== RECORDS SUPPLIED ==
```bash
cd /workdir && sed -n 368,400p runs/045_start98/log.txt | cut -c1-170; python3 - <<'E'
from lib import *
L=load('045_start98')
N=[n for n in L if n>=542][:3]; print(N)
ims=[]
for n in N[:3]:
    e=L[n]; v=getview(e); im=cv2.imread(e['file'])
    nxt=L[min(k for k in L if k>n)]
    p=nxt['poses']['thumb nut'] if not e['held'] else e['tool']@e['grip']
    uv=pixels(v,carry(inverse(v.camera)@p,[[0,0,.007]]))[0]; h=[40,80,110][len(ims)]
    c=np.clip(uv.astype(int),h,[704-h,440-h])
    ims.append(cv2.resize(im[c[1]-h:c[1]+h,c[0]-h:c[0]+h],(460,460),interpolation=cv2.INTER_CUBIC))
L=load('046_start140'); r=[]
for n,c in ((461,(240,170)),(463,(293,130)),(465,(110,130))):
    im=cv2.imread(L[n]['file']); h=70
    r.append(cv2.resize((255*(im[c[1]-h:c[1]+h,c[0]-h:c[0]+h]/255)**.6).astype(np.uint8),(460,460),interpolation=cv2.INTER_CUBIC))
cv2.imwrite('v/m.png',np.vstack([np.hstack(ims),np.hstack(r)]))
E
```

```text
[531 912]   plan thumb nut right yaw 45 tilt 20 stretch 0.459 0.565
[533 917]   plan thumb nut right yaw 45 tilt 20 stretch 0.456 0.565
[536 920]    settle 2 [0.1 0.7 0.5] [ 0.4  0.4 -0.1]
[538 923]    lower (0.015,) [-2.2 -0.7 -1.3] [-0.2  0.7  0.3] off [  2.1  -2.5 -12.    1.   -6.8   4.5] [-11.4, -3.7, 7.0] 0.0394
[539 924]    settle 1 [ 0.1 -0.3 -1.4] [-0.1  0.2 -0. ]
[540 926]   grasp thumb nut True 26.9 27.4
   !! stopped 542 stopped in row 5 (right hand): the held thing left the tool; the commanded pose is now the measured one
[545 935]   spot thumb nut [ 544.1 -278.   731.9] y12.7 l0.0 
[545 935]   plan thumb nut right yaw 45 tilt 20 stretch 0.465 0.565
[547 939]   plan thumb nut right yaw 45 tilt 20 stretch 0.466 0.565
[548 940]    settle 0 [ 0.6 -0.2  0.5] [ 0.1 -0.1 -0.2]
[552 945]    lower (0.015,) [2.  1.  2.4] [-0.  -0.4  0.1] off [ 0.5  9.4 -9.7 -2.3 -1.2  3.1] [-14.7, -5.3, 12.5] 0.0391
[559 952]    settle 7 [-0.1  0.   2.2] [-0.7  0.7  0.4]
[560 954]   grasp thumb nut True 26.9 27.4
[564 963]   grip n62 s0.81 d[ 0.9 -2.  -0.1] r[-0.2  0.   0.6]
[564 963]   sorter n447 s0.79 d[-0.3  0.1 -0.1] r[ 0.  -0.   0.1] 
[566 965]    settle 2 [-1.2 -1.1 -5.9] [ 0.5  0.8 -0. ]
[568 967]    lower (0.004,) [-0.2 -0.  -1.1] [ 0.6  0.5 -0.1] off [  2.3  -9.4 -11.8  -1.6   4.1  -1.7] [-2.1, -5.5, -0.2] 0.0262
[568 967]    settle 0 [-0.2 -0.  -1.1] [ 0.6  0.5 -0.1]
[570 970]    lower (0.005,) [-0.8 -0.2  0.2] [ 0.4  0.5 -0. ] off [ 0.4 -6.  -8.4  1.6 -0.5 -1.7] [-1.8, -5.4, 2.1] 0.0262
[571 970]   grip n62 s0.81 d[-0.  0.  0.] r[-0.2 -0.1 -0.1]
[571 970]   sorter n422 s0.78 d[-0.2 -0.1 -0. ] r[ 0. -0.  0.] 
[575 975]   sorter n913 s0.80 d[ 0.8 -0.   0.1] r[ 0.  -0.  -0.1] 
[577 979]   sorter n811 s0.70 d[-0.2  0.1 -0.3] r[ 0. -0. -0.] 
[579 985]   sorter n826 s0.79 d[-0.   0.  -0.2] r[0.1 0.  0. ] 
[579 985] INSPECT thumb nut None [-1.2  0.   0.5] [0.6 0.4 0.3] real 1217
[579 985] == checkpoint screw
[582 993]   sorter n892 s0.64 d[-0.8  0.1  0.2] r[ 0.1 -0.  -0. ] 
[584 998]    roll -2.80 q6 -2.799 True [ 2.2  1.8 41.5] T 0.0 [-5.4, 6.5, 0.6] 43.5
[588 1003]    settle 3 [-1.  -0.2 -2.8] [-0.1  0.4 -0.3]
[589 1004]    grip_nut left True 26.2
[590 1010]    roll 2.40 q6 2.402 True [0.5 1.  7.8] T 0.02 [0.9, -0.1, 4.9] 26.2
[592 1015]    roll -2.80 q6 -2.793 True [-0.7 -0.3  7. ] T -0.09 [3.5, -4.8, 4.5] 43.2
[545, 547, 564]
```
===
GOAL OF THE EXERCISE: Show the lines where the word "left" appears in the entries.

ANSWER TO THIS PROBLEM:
   !! stopped 542 stopped in row 5 (right hand): the held thing left the tool; the commanded pose is now the measured one
[589 1004]    grip_nut left True 26.2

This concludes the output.